Still, do you feel like you’re put in a position where you have to educate the people who are hiring you about your experiences as a trans person?
It’s interesting. On most projects I hop on, everybody is very welcoming. They almost always start off the conversation with, “Hey, if there’s anything in the script that’s offensive or you don’t think a trans person would say, tell us and we’ll change it.”
But there’s also been situations where I’ve had to be the educator — or even the storyteller — for the writers. Sometimes, writers will say something like, “We’re coming up with a backstory for your character, would you mind sharing a little bit of your own?” I immediately say, “No.” I’m there to be an actor, not a writer, you know? The couple times that’s happened I’m like, “Why is this becoming an autobiography?”
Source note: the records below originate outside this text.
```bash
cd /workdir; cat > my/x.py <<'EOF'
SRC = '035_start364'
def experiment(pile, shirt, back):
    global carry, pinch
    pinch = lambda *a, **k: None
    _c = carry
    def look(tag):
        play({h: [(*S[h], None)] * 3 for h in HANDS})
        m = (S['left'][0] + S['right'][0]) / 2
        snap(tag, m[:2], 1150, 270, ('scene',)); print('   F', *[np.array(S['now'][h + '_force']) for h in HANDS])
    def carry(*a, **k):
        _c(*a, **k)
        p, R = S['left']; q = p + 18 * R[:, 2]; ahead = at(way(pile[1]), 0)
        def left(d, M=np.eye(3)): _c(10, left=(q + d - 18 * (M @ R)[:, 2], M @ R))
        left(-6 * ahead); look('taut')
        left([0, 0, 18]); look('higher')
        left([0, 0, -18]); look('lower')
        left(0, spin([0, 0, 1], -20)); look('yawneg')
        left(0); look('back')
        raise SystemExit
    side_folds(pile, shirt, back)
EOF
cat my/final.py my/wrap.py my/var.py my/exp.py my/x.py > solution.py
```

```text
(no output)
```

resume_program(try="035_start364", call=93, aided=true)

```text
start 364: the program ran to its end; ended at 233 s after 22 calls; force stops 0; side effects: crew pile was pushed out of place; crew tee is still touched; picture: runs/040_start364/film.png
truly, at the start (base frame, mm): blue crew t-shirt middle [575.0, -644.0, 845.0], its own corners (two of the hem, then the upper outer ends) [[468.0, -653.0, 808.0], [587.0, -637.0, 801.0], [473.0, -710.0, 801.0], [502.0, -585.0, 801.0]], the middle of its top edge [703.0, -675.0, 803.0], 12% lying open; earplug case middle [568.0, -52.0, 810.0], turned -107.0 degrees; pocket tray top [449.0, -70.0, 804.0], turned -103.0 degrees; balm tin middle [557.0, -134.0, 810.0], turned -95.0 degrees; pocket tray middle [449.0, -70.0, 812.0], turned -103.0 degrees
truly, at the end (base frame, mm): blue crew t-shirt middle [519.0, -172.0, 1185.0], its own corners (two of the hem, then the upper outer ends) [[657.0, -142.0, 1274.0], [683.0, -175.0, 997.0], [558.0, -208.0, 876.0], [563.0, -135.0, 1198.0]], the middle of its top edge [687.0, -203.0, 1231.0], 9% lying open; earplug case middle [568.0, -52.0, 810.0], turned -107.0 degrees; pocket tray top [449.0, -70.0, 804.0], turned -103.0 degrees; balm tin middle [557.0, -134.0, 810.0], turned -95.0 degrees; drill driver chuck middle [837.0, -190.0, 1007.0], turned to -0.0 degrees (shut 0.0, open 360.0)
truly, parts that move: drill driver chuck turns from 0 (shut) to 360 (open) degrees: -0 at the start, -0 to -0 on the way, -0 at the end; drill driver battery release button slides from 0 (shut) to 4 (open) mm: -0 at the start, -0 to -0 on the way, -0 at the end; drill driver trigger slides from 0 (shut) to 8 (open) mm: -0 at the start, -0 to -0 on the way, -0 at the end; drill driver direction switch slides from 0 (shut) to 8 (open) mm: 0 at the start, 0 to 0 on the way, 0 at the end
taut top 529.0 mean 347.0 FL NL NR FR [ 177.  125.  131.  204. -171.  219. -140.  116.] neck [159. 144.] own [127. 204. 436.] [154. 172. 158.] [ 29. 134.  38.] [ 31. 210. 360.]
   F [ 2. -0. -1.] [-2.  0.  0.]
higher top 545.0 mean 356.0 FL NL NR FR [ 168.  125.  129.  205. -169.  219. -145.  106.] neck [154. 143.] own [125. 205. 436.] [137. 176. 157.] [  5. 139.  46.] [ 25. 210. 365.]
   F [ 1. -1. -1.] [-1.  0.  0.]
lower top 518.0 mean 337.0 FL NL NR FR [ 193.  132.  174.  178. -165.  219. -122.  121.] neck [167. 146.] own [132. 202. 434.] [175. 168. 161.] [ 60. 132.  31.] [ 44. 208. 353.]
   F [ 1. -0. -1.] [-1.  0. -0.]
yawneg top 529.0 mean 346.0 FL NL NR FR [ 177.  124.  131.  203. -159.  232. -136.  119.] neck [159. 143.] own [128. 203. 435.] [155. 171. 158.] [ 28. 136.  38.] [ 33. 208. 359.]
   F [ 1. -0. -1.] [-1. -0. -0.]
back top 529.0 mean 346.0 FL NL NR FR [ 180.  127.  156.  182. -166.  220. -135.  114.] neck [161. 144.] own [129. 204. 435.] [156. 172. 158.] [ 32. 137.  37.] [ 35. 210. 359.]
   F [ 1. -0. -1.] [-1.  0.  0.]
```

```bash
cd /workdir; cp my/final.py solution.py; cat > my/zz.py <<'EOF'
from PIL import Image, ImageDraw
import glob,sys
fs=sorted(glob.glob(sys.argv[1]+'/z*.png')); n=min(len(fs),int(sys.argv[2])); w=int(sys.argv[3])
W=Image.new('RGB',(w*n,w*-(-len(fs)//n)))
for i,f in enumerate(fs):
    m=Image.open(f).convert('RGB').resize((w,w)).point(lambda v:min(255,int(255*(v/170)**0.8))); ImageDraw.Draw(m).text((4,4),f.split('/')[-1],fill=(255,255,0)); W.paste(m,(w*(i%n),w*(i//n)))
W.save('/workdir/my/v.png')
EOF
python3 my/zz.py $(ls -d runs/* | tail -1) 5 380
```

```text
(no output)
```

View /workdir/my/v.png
I know most of it comes from a place where people are trying to learn, but that’s not my job. And it’s not like people are trying to dig into my personal life maliciously, it’s just a matter of them not knowing how to write trans characters.
What do you like about the characters you’re most known for playing — Aaron on The Fosters and Trevor on Shameless?
I’m sad The Fosters has just ended. I have this deep connection to Aaron especially. It was interesting to play him as a trans guy who, until recently, wasn’t outspoken about being trans. He only told people he felt close enough to — and when he really wanted to — which is a totally legitimate way of living as a transgender person.
Shameless is a fun show to work on. We’re given so much freedom in terms of how we perform and where we want to take our scenes. I feel a little ameteur on there.
Your sex scenes on The Fosters are considered groundbreaking for representing a hetero teen couple where the man is trans and the woman is cis. How do you feel about that?
I personally don’t consider the sex scene groundbreaking, but that’s because I live in my own queer and trans bubble. I know it was groundbreaking for a majority of the viewers who have had no exposure to trans people and their relationships. I’m glad I got to portray a character who was in a healthy, loving relationship and trans at the same time. I’m hoping trans people, especially young trans people, see that you can be in great relationships with people who love and respect you for who you are.
What kinds of characters are you hoping to play next?
A superhero. I always say that. I don’t think it’ll happen anytime soon, but I’d love to be the first trans guy cast as a superhero. I’d love to be able to show audiences that it isn’t such a crazy thing. The superhero could be trans — that would be cool — or not. Either way, it would be empowering and awesome.
As the entertainment industry is experiencing a reckoning when it comes to masculinity and abuse of power, do you feel like you’d like to see anything change about the way masculinity is represented in pop culture?
For the majority of my life, masculinity has sort of scared me, because stereotypical masculinity is so aggressive and violent. But it’s also confused me, because I identify as a masculine person and had to both assert that and navigate what it meant for me.
In terms of media, the more gender nonconforming and transgender experiences we represent, the more people are able to rethink their own adherence to certain binaries. But there’s a lot of variety among transgender people, too, and that needs to get explored. For example, two of the characters I’ve played on TV are gay, which is important in terms of representing transmasculine gay men, but I want to see even more experiences portrayed, be them sexual or whatever. I also want to see characters than inhabit the gender spectrum in ways that aren’t so binary, more genderqueer and androgynous characters.